Stephen and Grace are both rather hapless when it comes to romance, and out of their depth when they become enmeshed in a sordid assassination attempt and an unpleasant series of murders. (As Kingfisher notes in her afterword, 'there are generally fewer severed heads and rotting corpse golems in fluffy romance'). Luckily for them both, help is at hand, in the shapes of Zale (non-binary lawyer-priest of the White Rat) and Marguerite (Grace's landlady, a glamorous spy).

Paladin's Grace is a fluffy romance, between two likeable, damaged (and somewhat timid) protagonists: but it also deals with abusive relationships (and how relief can look like happiness), the unpleasant Order of the Hanged Mother, the downsides of being a berserker (ruined trousers), and the practical difficulties of decapitation. There are some pretty horrific concepts here, but then there is also a paladin who likes to knit socks, and a perfume-weasel who likes to curl up in Grace's hidden clothing-stashes.
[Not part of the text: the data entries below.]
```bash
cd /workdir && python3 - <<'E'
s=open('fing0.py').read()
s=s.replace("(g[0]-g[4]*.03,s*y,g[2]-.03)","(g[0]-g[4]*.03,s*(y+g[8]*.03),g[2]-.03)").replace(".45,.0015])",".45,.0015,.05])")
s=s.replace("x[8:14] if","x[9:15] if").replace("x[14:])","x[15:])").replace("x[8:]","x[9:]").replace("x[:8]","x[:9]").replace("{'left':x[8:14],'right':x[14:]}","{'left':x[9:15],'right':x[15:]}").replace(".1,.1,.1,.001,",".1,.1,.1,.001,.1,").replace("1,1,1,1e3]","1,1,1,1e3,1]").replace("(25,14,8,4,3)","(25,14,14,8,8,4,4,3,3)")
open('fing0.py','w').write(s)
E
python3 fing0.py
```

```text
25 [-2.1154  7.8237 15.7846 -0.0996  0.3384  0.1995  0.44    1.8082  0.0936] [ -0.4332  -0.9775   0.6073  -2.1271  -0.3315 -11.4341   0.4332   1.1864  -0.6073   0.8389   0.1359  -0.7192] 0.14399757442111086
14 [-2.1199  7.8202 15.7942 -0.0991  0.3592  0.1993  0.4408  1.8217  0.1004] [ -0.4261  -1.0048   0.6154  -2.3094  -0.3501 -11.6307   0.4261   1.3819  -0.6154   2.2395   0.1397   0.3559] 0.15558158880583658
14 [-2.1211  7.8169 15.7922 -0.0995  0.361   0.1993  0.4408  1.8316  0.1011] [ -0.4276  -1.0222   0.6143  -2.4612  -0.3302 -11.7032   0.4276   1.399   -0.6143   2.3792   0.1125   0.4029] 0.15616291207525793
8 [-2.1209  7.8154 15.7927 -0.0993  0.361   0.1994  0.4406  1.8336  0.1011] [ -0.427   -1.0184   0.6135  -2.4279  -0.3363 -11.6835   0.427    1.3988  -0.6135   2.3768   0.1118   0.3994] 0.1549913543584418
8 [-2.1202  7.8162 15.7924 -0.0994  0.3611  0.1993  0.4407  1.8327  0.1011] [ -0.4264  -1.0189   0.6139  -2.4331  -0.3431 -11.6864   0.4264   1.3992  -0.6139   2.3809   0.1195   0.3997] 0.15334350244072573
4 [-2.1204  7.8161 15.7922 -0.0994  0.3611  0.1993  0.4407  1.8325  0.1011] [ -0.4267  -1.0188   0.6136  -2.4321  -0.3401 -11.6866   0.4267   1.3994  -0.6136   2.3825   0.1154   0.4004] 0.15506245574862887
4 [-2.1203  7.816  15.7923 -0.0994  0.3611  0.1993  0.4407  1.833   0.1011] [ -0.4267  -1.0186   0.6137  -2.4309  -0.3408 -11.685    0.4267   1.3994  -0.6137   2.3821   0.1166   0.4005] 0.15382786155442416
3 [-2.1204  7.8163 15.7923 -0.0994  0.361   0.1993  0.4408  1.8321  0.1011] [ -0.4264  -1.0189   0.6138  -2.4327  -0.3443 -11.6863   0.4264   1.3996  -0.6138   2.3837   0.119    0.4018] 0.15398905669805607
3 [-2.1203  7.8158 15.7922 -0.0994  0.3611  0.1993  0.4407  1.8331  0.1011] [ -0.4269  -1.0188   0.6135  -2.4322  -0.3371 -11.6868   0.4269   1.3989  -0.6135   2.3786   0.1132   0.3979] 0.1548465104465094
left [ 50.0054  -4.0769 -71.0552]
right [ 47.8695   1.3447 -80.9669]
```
Takes place in the same world as The Clockwork Boys (I really must read the second volume of that story!) and Swordheart, somewhat later than the events of those novels but not requiring any knowledge thereof.

I don't think I was in quite the right mood for this novel when I read it, but I do think I'll come back to it -- and I did laugh out loud at 'inexpert slobbering'.